AbstractsMathematics

Effects of Seasonality on the Estimation of Environmental Extremes: A Study of Non-Homogeneous Methods for Estimating Environmental Extremes:

by A.C. Trahan




Institution: Delft University of Technology
Department:
Year: 2013
Keywords: Extreme Value Analysis; Non-Homogeneous Poisson Process; Hydraulic Boundary Conditions
Record ID: 1264994
Full text PDF: http://resolver.tudelft.nl/uuid:6694eaf1-489b-4ad4-87ea-61c1eea63fd0


Abstract

Extreme value theory is commonly applied in ocean engineering to estimate extreme environmental conditions (e.g. wave height and wind speed). Extreme value models generally assume data are identically distributed and homogeneous in time. Because there are often different dominant generating mechanisms in different seasons, the sample distributions vary through the year, potentially violating the identical distribution assumption.

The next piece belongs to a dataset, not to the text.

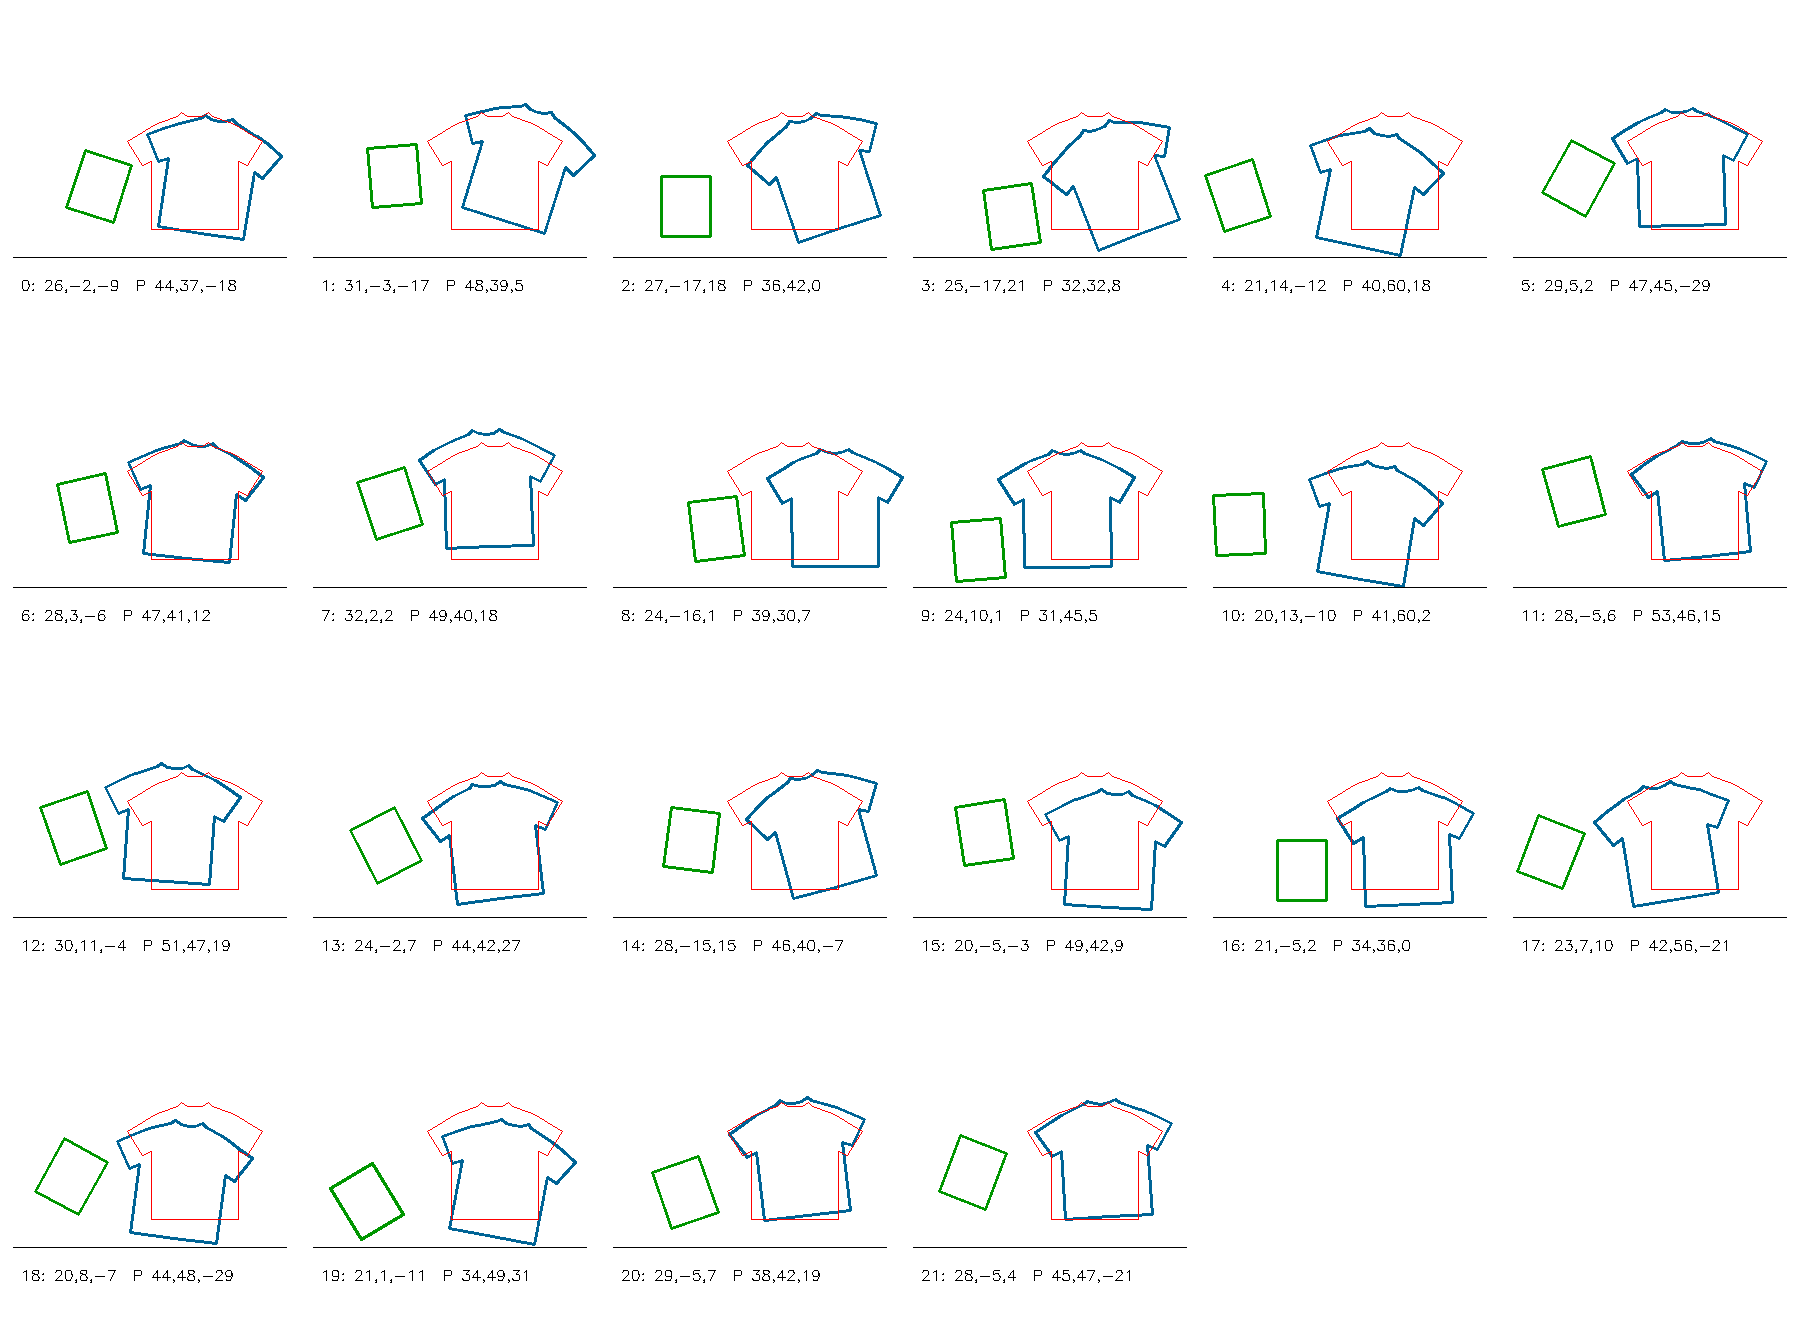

Two methods for overcoming this are (1) dividing the data into seasons whose distributions are homogeneous (‘time-stratified’) and (2) employing a time-varying extreme value model whose parameters change through the year, such as a non-homogeneous Poisson process (‘time-varying’). The difference between the results of these two methods and the classical method indicates the influence of violating the identical distribution assumption. These methods also provide seasonal extreme estimates, which are useful for design, construction, and maintenance of ocean structures. Based on analysis of model and observation data from thirteen sites in the North Sea (4 wind speed, 9 wave height), the differences between all-year extreme estimates from the classical method, the time-stratified method, and the time-varying method prove not to be statistically significant. This implies the violation of the identical distribution assumption is also not significant. The seasonal estimates of the time-stratified method and the timevarying method are also compatible, validating the use of the less man-hour-intensive and more versatile time-varying method for calculating seasonal extremes.